Beat ist noch nicht aufnahmefähig, so lese ich noch eine Weile in “Der Idiot”. Das war ja vielleicht eine andere Welt zu Dostojewskijs Zeiten…

Als Beat dann soweit ist, informiere ich ihn über meine Pläne, ja so ist das eben mit diesen Velofahrern, müssen sich ein wenig mehr nach der Natur richten als diese sich mit Hilfe von Pferdestärken bewegenden Mitmenschen in ihren Blechbüchsen. Er kann sich ja trotzdem alles Geplante ansehen und mir dann beim Abendessen erzählen.

Nach gemeinsamem Frühstück fahre ich also ab… wieder an den Quai runter… dort komme ich noch an einer Michelin-Reifen Werkstatt vorbei und lass mir meine Pneu’s ein wenig pumpen… an den Tankstellen hab ich irgendwie noch nie Luft gefunden, schon in Châllon war ich einer Michelin-Reifen Werkstatt. Sie lassen mich nie selber ran sind aber immer sehr freundlich, eilen sofort mit der Luft herbei wenn ich komme… der junge Monteur zwinkert mir zum Abschied freundschaftlich zu “alors, bonne route!”.

Danach über den Pont de l’Europe… mal eine moderne Brücke, die mich beeindruckt, hat zwar keinen Charme, aber die Architektur beeindruckt mich. Hat sich immerhin einer was einfallen lassen.

Dann weiter durch die sehr gepflegten Vororte von Orléans und bald wieder auf dem Damm der Loire entlang, wie auch sonst. Unterwegs überfahr ich beinahe Madame oder Monsieur Chenille. Gerne lässt sie/er sich sicher über den Veloweg begleiten und posiert dabei für einige Fotos.

Vor Meung ist das gegnüberliegende Loireufer gesäumt von grossen herrschaftlichen Villen. Das wären also vermutlich diejenigen, die Monsieur Hollande mit erhöhten Steuern beglücken will. Aber sie tun natürlich mit ihrer medialen Macht alles dafür, dass er damit nicht durchkommt. So sind sie, haben zwar irgendwann mal ihren König und die Königin geköpft aber irgendwie suchen sie ihn doch wieder, ihren Roi, diese Franzosen. Viele trauern dann doch dem kleinen Sarkozy nach, der mit seiner Königin Bruni nach dem Motto “l’état c’est moi” regierte… na ja, jedem was er will….
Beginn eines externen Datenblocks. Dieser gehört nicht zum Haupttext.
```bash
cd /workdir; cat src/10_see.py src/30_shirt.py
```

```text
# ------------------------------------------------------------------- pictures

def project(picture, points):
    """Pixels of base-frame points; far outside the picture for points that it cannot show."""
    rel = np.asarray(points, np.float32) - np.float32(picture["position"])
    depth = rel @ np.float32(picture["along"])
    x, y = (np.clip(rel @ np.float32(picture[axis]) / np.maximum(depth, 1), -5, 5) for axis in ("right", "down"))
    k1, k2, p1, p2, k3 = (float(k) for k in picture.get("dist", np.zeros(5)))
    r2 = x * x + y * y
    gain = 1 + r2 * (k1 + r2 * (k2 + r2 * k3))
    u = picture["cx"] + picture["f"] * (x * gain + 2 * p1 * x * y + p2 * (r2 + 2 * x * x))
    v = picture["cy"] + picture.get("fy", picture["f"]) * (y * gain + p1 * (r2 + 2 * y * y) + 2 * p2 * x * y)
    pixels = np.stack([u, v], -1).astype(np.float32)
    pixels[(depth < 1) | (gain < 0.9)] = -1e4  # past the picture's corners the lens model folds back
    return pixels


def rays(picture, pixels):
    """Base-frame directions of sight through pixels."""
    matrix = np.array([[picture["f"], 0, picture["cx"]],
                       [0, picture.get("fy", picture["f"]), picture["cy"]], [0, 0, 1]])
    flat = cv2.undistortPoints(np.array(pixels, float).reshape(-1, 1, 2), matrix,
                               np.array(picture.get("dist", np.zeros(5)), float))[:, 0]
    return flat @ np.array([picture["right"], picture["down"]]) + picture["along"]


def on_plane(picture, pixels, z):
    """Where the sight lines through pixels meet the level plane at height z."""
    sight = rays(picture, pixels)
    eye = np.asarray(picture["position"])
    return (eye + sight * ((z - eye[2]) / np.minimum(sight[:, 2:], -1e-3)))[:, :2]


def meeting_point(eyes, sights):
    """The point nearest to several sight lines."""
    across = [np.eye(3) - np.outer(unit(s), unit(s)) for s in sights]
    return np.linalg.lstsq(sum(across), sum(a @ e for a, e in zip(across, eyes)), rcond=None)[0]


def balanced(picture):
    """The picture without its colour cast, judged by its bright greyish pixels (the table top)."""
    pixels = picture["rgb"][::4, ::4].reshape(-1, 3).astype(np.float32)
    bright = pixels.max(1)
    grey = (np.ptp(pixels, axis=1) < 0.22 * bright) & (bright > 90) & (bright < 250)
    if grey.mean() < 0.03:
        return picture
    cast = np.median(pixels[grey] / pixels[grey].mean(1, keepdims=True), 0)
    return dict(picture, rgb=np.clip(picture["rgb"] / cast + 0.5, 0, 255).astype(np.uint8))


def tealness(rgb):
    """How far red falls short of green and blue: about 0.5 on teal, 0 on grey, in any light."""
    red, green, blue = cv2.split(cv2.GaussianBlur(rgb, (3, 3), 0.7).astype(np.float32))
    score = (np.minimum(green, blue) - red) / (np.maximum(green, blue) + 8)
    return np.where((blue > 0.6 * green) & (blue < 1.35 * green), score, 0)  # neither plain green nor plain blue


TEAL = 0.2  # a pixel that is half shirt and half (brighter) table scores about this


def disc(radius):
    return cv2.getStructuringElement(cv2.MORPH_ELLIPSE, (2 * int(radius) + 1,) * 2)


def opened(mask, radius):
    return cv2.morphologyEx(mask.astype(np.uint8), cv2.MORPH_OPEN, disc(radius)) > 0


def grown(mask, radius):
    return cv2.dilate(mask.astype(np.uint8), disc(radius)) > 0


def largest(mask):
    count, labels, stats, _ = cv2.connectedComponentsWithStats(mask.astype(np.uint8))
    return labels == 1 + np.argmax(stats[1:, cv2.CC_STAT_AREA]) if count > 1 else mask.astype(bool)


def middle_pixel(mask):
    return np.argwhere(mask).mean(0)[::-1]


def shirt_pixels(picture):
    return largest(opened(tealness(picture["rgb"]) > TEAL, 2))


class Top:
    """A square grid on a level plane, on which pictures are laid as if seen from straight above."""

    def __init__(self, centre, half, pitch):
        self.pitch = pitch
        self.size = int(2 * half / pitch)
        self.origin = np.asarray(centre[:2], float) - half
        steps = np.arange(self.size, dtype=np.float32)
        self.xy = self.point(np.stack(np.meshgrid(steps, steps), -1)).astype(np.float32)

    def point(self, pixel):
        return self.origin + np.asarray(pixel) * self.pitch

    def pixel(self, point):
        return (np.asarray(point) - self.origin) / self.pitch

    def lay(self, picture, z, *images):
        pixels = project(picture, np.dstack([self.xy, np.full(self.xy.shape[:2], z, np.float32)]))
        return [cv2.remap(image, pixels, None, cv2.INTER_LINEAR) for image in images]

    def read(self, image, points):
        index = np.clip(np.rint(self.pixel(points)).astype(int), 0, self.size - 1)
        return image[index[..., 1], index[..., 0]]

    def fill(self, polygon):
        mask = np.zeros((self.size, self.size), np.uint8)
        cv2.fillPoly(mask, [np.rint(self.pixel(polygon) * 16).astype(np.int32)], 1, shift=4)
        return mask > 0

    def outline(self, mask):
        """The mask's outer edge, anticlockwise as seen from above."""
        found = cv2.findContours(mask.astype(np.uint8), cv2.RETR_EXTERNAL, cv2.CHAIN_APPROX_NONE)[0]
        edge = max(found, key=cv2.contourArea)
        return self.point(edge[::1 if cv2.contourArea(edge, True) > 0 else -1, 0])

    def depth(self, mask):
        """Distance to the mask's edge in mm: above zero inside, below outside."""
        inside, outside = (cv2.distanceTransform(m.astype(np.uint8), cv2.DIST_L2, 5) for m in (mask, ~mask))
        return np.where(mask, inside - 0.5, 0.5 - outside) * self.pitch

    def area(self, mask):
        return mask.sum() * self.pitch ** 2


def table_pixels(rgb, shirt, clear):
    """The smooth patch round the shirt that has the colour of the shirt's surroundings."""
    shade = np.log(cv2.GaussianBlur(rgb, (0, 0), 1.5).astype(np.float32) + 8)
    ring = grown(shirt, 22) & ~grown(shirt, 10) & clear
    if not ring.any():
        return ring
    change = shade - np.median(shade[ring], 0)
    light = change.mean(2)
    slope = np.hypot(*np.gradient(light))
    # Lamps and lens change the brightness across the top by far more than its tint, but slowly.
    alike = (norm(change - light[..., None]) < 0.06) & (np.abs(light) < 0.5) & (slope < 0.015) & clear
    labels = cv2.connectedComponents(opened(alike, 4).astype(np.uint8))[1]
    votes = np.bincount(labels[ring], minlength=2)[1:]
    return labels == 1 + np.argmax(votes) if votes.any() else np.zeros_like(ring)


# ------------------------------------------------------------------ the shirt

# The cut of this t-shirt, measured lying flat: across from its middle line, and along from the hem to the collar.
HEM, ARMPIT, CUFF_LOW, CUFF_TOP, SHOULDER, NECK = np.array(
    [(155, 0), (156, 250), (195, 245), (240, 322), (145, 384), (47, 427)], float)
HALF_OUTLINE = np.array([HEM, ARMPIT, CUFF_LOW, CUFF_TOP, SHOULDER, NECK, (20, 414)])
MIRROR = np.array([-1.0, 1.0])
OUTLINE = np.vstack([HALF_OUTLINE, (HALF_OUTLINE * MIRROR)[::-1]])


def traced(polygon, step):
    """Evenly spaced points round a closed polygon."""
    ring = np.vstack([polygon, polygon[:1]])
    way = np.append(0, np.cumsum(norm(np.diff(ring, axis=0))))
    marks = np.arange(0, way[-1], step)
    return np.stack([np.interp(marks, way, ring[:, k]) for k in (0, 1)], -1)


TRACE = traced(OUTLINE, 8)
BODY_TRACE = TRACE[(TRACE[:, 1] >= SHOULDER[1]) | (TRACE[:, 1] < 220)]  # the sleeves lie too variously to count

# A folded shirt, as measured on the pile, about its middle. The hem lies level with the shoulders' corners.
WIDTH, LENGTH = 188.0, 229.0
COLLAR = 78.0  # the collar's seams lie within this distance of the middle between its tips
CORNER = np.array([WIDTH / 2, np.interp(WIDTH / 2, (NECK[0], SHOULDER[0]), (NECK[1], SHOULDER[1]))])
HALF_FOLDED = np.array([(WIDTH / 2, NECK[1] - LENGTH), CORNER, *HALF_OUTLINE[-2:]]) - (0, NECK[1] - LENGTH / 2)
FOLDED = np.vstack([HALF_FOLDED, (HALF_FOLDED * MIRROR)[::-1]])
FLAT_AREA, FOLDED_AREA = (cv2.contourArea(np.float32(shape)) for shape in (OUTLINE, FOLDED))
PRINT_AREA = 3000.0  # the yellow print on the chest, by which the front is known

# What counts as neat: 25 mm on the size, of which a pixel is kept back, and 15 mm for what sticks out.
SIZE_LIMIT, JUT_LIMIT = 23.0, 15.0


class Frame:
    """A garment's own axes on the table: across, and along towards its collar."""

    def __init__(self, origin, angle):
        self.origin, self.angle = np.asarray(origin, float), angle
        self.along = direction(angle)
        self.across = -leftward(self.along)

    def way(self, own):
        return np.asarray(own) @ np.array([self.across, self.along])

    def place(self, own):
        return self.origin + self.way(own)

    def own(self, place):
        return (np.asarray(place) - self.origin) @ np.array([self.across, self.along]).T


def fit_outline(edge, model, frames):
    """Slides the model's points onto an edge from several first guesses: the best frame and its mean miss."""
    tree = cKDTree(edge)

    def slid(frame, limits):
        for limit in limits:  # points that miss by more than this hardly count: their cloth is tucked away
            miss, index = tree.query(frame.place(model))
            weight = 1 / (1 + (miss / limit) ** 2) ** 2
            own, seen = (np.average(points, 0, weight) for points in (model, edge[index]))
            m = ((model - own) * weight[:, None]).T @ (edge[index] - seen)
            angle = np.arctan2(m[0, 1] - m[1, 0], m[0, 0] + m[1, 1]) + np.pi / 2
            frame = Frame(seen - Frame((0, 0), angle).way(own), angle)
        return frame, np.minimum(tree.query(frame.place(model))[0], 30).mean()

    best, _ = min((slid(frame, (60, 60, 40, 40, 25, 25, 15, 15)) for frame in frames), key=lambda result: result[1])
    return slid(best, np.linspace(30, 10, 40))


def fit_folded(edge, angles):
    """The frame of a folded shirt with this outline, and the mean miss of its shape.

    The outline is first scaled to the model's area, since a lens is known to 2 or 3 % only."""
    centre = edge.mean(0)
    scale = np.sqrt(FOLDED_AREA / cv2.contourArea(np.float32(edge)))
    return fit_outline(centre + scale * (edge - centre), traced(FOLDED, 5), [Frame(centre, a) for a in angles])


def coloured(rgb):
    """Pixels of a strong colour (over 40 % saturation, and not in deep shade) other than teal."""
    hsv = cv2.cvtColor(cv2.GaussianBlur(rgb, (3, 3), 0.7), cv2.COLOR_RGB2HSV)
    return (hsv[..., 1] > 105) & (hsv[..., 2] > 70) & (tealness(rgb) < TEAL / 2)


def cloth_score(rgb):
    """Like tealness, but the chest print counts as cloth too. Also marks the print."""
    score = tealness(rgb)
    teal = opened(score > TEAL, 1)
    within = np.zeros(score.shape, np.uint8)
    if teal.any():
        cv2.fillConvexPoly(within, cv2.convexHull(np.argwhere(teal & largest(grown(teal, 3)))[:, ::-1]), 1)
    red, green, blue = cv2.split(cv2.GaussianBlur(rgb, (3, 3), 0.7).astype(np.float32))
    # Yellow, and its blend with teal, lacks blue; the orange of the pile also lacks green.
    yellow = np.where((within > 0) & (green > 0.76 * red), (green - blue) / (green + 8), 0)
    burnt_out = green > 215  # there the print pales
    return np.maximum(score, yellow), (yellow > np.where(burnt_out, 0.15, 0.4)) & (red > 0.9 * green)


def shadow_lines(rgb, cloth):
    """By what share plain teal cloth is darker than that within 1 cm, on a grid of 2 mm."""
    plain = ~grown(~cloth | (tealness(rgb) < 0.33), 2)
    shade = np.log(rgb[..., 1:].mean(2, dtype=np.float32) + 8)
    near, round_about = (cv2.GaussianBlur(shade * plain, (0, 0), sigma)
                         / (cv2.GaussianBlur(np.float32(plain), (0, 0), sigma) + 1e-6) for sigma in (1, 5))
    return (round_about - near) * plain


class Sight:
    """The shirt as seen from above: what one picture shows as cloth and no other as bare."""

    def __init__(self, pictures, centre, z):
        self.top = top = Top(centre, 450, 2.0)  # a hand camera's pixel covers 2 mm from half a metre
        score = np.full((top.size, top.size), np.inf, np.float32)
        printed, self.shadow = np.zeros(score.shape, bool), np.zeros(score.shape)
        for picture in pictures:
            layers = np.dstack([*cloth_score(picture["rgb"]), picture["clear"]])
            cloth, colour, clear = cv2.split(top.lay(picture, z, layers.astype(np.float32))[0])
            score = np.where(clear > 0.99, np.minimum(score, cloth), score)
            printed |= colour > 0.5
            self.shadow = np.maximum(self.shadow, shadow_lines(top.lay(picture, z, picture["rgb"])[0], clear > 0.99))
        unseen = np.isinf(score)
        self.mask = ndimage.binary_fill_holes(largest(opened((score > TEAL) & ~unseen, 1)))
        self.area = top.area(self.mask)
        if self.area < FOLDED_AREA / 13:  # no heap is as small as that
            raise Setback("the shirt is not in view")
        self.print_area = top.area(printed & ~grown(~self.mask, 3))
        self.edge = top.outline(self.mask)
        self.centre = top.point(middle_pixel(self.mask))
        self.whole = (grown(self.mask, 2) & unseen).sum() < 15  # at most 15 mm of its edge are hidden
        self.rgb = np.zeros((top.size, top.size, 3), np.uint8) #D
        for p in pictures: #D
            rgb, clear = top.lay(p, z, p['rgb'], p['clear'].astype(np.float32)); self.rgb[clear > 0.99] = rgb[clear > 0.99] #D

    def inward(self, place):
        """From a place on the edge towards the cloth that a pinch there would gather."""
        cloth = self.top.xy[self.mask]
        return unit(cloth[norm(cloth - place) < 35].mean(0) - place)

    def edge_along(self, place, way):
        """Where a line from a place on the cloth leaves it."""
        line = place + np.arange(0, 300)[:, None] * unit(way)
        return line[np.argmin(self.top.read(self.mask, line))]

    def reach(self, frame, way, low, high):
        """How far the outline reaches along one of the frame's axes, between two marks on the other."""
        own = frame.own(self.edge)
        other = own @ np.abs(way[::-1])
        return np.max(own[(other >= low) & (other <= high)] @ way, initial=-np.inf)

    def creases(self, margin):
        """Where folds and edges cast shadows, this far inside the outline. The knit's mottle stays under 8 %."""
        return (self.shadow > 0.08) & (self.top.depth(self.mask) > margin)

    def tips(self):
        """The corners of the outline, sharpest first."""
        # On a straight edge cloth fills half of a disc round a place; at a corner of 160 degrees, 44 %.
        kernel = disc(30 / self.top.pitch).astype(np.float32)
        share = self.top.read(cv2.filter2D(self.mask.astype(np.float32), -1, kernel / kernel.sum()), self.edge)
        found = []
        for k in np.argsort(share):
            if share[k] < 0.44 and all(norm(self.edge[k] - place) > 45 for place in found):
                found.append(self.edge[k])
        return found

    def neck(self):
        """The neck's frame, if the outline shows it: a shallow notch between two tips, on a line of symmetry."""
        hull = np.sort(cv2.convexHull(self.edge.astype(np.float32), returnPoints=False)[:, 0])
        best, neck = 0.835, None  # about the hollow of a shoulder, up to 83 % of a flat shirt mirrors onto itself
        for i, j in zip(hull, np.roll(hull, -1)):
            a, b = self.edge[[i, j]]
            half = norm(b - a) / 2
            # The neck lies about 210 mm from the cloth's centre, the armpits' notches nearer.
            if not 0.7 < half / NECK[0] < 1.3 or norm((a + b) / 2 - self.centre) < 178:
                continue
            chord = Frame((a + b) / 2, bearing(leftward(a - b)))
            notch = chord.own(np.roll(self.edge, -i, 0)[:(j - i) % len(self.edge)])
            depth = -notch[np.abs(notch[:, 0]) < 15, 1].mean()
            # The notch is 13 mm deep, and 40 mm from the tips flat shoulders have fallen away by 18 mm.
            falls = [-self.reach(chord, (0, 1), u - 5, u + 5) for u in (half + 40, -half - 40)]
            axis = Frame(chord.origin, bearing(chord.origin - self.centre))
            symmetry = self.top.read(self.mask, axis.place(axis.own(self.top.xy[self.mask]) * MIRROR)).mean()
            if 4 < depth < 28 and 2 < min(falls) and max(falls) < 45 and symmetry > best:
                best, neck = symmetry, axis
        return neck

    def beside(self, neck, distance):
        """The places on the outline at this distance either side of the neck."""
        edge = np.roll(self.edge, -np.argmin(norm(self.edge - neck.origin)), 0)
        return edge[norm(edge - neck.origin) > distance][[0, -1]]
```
Meung, eine Kirche, ein Schloss aber sonst recht verschlafen. Aber eine Badi hat’s… schon wieder, aber immer noch selten. Jo hat mich gestern darauf aufmerksam gemacht, dass es viel Geld kostet eine solche Badi zu unterhalten und das fehlt vermutlich vielen Orten. Hier um das reiche Orléans ist es offenbar vorhanden, nach dem Motto: Gebt dem Volk Brot und Spiele …. Wie ist das bei uns? Solange wir uns in diesen wohlgepflegten Badis bräunen lassen können, sehen und gesehen werden können kommen wir auf keine anderen Gedanken? na ja….

Nach Meung weiter wie gewohnt… das heisst es bläst heute ein starker Westwind und ich muss ein wenig kämpfen, komme nicht ganz auf die gewohnte Geschwindigkeit. Man hat mir schon erzählt von diesen Westwinden, ähnlich dem Mistral in Südfrankreich können sie einem das Velofahren verleiden. Hoffen wir mal, das es nur vorübergehend ist.

Beaugency, ein kleines mittelalterliches Städtchen. Die Gassen liebevoll herausgeputzt. Ein Platz mit einer Brasserie und einige kleine Restaurants und Hotels… also alles andere wie Apotheke, Metzger, Optiker und Bäcker sind selbstverständlich auch vorhanden… es lebt, das ist wichtig. Ein Hotel ist schnell gefunden. Hotel la Licorne, mit Pub, dass von 16:00 bis 1:00 Uhr geöffnet hat… damit was läuft und den Erwartungen entspricht…

Nach 35 km bin ich nicht müde, dusche, packe meinen Rucksack und durchstreife das Städtchen, setz mich mit meinem iPad in die Brasserie und schreibe an meinem Tagebuch. Wer meine Einträge verfolgt merkt, dass ich nicht immer ganz á jours bin. Mit schreiben bin ich gar nicht schlecht, mach ich mit Evernote und kann ich überall und jederzeit, aber der Upload vor allem der Bilder braucht Zeit und vor allem einen ftp-Zugang, der nicht immer vorhanden, deshalb das verzögerte Erscheinen.

Gegen vier trifft dann Beat ein, erzählt mir was ich verpasst habe, vor allem die Kathedrale war beeindruckend, was ich mir gut vorstellen kann, aber mann kann nicht alles haben.

Nach Hoteleinweisung, Dusche ect. spazieren wir durchs Städtchen, setzen uns auf eine Bank an die Loire und lesen.

Apéritif und Abendessen in der Brasserie auf dem Platz… nehme doch eine Pizza und sie ist diesmal wirklich gut! Den Pub unseres Hotels lassen wir uns natürlich nicht entgehen. Bis jetzt ist noch kein bisschen von diesen heftigen Gewittern zu spüren, hören oder sehen. Der Himmel im Westen vielleicht etwas bewölkt… na, warten wir’s ab.